Published: February 27, 2008
What was advertised as an “Art Special” turned out to be a lot more than that for the owner of Northfield Auctions, Paul Gorzocoski III. The auctioneer said that he will be “a wee bit” warier the next time he is offered a consignment of art that came out of Europe during the World War II years, but stressed that he exerted due diligence to ascertain that the six neoclassical paintings that were seized from his gallery on October 1, 2007, by agents of the Federal Bureau of Investigation (FBI) were not stolen.
The six paintings, according to an FBI affidavit, had gone missing from the Bavarian State Painting Collection (BSPC) in the 1940s. A German federal police liaison officer with the German embassy in Washington, D.C., had requested the FBI’s assistance when an official from the BSPC saw images of what he believed were the stolen paintings advertised on Northfield Auctions’ website. The official told the FBI that the paintings had been documented as missing Bavarian property in an international law-enforcement database.
For his part, Gorzocoski said no red flags popped up as he prepared the paintings for auction. Not only did he and his staff check with registries and databases, such as the Art Loss Register, but he said, “My auction contract has a line that says ‘the consignor states that he or she has clear and free title’ to the item. The consignor was as surprised as I was.”
There is one truism that prevails in the industry, however, said the auctioneer. “Whether it was yesterday or decades or centuries ago, once something is determined to have been stolen, there is never clear and free title,” said Gorzocoski.
He said he was shocked when FBI agents entered his auction gallery last October on the day of the auction and seized the six paintings that had been consigned to him by a Florida resident, William Leary.

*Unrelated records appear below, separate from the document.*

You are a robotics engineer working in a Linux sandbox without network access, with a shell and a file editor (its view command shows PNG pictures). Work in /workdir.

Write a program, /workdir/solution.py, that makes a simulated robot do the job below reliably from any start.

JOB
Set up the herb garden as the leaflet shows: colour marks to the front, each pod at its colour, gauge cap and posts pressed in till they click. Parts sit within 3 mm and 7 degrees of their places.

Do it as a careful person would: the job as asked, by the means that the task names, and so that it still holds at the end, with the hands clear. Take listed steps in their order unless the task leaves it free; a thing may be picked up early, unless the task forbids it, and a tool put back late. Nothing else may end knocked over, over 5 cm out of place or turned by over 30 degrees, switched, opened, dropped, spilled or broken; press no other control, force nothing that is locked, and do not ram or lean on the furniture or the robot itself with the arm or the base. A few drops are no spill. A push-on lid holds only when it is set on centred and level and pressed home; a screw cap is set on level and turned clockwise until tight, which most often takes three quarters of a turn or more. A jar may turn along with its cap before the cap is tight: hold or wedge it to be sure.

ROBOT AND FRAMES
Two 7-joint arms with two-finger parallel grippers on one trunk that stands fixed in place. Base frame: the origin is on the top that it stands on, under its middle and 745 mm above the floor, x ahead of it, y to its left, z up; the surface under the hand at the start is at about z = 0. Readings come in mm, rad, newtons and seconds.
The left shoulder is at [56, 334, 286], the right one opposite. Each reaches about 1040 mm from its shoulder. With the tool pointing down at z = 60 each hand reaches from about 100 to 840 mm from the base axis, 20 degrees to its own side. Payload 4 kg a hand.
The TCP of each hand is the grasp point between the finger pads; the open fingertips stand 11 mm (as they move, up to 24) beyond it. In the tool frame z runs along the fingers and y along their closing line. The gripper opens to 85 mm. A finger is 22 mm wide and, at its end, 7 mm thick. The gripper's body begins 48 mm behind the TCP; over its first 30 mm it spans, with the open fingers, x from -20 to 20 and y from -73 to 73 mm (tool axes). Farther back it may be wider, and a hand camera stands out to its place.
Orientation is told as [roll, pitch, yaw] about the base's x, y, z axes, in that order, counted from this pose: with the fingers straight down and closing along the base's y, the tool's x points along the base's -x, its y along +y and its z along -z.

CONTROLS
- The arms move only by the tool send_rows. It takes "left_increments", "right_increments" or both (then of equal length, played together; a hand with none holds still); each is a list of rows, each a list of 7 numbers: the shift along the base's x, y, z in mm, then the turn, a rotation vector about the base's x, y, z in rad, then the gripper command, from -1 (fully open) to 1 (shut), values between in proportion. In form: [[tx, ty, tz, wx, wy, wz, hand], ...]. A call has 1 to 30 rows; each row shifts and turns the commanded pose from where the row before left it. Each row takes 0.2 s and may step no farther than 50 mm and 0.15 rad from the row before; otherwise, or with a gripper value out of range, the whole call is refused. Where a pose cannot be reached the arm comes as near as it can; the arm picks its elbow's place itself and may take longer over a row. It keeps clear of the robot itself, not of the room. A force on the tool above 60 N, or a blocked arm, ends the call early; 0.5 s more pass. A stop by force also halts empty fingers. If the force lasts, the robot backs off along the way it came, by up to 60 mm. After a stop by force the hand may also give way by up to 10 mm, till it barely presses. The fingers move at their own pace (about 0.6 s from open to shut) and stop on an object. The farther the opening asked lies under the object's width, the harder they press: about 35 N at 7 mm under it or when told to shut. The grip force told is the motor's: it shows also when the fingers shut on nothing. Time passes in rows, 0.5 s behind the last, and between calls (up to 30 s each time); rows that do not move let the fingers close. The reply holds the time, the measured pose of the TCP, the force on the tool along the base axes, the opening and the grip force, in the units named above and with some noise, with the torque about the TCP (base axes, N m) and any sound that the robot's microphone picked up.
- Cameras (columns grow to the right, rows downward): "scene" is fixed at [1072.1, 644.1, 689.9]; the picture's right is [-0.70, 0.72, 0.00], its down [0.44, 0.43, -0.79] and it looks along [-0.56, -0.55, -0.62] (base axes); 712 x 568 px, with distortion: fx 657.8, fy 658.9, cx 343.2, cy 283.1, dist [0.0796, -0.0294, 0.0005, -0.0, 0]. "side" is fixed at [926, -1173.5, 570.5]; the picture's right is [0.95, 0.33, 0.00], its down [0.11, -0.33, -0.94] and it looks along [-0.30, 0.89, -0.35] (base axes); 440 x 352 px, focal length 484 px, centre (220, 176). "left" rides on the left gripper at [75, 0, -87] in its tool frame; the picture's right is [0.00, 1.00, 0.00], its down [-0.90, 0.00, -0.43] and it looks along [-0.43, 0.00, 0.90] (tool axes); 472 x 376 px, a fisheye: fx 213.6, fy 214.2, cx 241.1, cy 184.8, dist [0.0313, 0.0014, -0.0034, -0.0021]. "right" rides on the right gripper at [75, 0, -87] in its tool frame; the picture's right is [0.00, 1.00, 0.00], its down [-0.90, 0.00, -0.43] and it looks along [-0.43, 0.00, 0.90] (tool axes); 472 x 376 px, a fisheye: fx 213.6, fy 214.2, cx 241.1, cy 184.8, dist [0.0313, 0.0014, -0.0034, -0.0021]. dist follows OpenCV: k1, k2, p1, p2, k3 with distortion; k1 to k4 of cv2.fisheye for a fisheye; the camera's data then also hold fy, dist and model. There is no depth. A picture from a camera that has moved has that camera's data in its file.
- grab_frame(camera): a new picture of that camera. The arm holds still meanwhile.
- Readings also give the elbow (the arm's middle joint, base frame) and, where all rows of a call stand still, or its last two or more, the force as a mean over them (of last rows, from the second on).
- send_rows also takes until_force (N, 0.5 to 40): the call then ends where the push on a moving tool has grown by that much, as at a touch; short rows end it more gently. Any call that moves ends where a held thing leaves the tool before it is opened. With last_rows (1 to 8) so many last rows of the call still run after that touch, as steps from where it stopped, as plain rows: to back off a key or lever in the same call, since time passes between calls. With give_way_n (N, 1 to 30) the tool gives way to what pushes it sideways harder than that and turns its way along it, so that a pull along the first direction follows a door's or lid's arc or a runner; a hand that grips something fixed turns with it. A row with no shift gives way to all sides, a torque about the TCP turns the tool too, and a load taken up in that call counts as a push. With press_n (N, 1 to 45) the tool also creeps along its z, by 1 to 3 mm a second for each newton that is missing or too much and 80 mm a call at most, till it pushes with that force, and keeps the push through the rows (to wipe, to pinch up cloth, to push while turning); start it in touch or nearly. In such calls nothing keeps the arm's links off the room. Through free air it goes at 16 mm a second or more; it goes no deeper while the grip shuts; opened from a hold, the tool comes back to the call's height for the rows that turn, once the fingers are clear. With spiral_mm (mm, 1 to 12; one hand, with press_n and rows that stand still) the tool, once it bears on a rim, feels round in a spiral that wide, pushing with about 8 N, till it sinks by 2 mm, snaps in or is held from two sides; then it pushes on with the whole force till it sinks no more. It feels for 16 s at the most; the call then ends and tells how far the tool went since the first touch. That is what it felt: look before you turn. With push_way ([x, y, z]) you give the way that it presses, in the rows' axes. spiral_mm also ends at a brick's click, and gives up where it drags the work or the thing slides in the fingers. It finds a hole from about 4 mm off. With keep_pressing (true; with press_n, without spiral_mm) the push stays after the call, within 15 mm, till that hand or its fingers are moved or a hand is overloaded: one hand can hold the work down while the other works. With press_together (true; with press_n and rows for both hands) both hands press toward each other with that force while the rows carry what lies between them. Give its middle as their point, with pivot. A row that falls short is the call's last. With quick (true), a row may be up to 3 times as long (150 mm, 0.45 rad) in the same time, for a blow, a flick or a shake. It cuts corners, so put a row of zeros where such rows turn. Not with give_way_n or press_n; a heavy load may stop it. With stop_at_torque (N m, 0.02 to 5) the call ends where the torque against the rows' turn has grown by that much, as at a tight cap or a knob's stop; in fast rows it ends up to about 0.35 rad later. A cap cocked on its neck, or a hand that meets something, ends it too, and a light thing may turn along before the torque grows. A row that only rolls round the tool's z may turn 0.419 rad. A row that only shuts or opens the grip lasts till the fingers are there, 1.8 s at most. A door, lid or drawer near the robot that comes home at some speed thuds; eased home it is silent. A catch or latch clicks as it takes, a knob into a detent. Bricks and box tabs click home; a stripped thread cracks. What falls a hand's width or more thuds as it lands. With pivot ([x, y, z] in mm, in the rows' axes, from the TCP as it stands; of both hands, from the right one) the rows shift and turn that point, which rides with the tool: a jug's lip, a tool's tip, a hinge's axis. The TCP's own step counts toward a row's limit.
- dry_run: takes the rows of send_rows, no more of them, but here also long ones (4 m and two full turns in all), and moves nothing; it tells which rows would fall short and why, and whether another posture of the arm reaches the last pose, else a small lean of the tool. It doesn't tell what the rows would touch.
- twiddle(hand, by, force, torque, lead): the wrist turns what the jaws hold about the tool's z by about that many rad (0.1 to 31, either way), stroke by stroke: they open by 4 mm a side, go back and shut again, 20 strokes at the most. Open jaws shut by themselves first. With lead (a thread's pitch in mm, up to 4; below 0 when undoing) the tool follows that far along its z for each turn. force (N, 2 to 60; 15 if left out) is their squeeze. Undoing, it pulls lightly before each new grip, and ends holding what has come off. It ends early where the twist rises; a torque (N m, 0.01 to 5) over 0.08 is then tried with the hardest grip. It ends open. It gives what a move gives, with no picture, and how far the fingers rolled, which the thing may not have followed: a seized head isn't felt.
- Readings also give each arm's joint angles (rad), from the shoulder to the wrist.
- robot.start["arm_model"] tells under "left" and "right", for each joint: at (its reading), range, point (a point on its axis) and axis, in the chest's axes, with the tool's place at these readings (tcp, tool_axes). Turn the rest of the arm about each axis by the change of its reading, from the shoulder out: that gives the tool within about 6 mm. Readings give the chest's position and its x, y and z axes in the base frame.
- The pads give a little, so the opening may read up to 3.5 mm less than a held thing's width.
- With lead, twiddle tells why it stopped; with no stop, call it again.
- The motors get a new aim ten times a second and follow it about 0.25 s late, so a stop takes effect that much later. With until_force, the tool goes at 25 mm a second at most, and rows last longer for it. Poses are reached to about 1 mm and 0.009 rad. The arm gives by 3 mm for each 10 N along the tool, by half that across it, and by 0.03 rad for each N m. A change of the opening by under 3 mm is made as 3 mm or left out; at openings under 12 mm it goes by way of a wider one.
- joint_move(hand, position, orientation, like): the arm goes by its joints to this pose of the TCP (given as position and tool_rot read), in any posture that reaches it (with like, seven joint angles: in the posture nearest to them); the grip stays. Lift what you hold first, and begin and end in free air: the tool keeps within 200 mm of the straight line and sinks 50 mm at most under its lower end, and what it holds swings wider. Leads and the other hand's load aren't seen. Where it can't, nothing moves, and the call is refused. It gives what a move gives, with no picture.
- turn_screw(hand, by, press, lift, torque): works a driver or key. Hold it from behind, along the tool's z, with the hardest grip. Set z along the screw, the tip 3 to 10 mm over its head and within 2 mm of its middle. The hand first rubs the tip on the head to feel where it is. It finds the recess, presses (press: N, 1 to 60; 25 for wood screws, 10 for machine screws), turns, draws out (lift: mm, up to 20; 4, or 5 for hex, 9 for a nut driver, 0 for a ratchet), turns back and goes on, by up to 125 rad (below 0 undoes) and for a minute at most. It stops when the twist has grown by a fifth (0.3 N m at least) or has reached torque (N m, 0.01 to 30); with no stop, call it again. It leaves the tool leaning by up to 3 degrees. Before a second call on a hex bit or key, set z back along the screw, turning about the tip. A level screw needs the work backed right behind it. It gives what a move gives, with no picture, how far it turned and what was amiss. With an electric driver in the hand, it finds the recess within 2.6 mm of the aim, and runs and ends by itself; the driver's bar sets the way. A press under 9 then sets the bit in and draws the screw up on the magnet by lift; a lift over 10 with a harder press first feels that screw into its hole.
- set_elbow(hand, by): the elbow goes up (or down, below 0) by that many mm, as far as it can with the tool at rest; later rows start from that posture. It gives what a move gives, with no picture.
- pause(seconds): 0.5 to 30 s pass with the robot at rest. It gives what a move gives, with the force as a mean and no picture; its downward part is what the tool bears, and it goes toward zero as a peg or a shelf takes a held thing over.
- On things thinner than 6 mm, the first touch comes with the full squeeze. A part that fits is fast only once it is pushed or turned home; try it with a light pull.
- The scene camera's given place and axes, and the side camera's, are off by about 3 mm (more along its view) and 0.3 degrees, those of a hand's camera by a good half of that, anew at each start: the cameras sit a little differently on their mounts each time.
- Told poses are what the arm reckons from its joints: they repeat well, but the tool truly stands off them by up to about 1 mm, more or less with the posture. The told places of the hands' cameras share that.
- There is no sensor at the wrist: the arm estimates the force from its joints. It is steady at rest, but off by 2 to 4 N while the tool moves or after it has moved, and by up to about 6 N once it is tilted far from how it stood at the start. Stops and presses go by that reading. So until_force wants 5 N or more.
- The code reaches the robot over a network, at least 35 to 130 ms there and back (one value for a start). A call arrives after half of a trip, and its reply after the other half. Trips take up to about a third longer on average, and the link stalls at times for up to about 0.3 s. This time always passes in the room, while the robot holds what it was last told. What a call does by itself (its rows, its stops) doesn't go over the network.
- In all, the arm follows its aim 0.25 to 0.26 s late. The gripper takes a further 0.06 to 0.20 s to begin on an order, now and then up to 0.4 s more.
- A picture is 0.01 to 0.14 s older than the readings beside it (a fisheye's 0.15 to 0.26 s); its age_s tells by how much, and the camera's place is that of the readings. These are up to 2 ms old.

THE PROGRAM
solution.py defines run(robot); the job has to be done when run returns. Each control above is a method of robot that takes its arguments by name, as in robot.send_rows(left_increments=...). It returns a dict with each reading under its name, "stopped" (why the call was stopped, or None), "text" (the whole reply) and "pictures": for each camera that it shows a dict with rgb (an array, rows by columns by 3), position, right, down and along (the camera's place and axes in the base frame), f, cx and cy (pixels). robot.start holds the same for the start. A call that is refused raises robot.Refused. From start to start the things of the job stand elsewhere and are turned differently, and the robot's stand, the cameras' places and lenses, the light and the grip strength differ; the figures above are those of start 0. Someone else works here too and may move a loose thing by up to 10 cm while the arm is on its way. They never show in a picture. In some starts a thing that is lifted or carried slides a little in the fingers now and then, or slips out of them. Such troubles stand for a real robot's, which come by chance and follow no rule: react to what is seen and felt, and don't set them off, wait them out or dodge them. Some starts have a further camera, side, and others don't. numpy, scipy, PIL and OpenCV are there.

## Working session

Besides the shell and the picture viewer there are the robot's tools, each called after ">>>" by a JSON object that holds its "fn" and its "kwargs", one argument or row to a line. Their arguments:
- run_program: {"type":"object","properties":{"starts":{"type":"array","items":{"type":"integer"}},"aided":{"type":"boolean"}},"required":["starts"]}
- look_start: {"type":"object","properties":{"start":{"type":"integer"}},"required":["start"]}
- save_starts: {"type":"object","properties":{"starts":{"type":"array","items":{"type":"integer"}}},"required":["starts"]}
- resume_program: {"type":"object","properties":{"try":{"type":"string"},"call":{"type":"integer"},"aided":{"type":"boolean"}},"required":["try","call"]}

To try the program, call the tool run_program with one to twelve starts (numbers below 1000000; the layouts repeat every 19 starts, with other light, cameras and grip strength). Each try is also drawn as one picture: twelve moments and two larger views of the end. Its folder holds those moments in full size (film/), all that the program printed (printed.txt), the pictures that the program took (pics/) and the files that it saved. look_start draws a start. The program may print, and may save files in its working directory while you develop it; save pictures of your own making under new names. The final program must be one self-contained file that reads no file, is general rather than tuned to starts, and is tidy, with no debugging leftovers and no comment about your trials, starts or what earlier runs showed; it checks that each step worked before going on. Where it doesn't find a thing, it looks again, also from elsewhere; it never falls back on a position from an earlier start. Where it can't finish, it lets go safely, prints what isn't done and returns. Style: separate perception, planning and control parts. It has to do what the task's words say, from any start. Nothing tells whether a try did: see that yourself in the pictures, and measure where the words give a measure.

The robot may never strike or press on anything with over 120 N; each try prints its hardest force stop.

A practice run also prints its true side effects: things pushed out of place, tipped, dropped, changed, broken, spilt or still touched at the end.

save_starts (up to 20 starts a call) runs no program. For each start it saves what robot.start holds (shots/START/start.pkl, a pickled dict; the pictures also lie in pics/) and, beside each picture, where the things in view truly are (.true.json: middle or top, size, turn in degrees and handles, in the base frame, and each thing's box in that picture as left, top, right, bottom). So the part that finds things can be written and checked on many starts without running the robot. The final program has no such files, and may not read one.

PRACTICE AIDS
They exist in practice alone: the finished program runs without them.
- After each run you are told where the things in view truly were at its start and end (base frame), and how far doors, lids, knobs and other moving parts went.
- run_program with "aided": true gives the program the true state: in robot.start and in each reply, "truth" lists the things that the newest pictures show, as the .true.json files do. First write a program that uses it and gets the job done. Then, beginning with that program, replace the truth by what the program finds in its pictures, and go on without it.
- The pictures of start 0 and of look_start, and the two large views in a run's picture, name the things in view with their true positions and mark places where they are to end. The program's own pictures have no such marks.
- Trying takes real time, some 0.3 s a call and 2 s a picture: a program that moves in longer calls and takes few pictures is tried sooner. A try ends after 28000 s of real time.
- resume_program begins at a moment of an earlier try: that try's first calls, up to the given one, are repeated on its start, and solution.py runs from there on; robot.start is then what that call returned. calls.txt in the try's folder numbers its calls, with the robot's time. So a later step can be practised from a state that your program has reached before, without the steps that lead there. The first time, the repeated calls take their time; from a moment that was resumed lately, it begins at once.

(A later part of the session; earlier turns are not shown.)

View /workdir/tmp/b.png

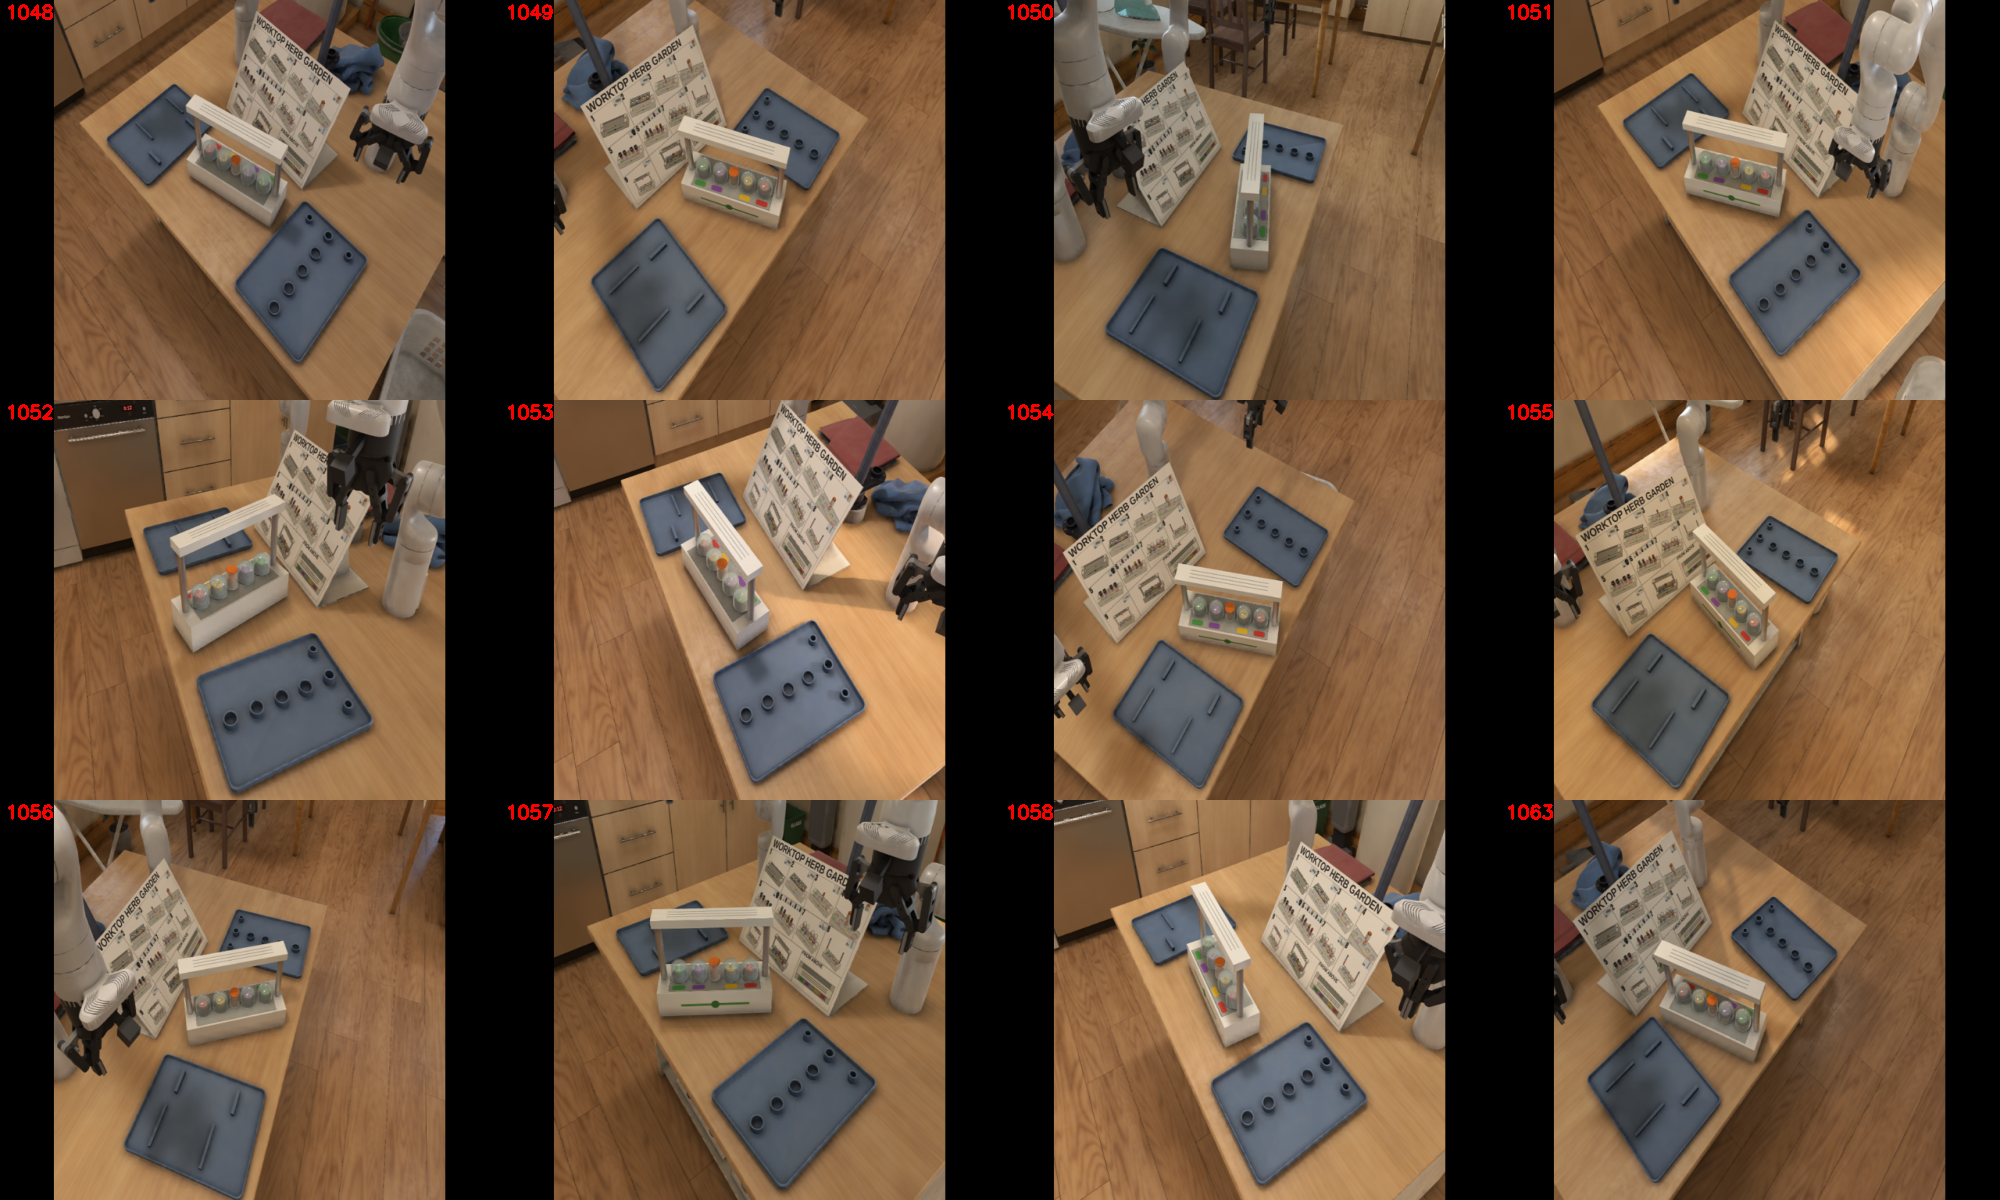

By Gorzocoski’s account, Leary had told him the paintings had belonged to his late father, a World War II Army veteran, who had kept the paintings †souvenirs of his time in Europe †packed away in a trunk. Leary, the son, was not interested in keeping them, said Gorzocoski, and so consigned them for auction.
The Seventeenth Century paintings, all standard neoclassical genre works with typical Greek or Roman ruins and landscapes, were estimated by the auctioneer to be worth between $10,000 and $20,000 each. “I had phone bidders lined up in Germany and England ready to bid on them,” said Gorzocoski.
Those values are considerably higher than the FBI’s valuation, which in its affidavit filed with the court places a value “in excess of $5,000” on each painting.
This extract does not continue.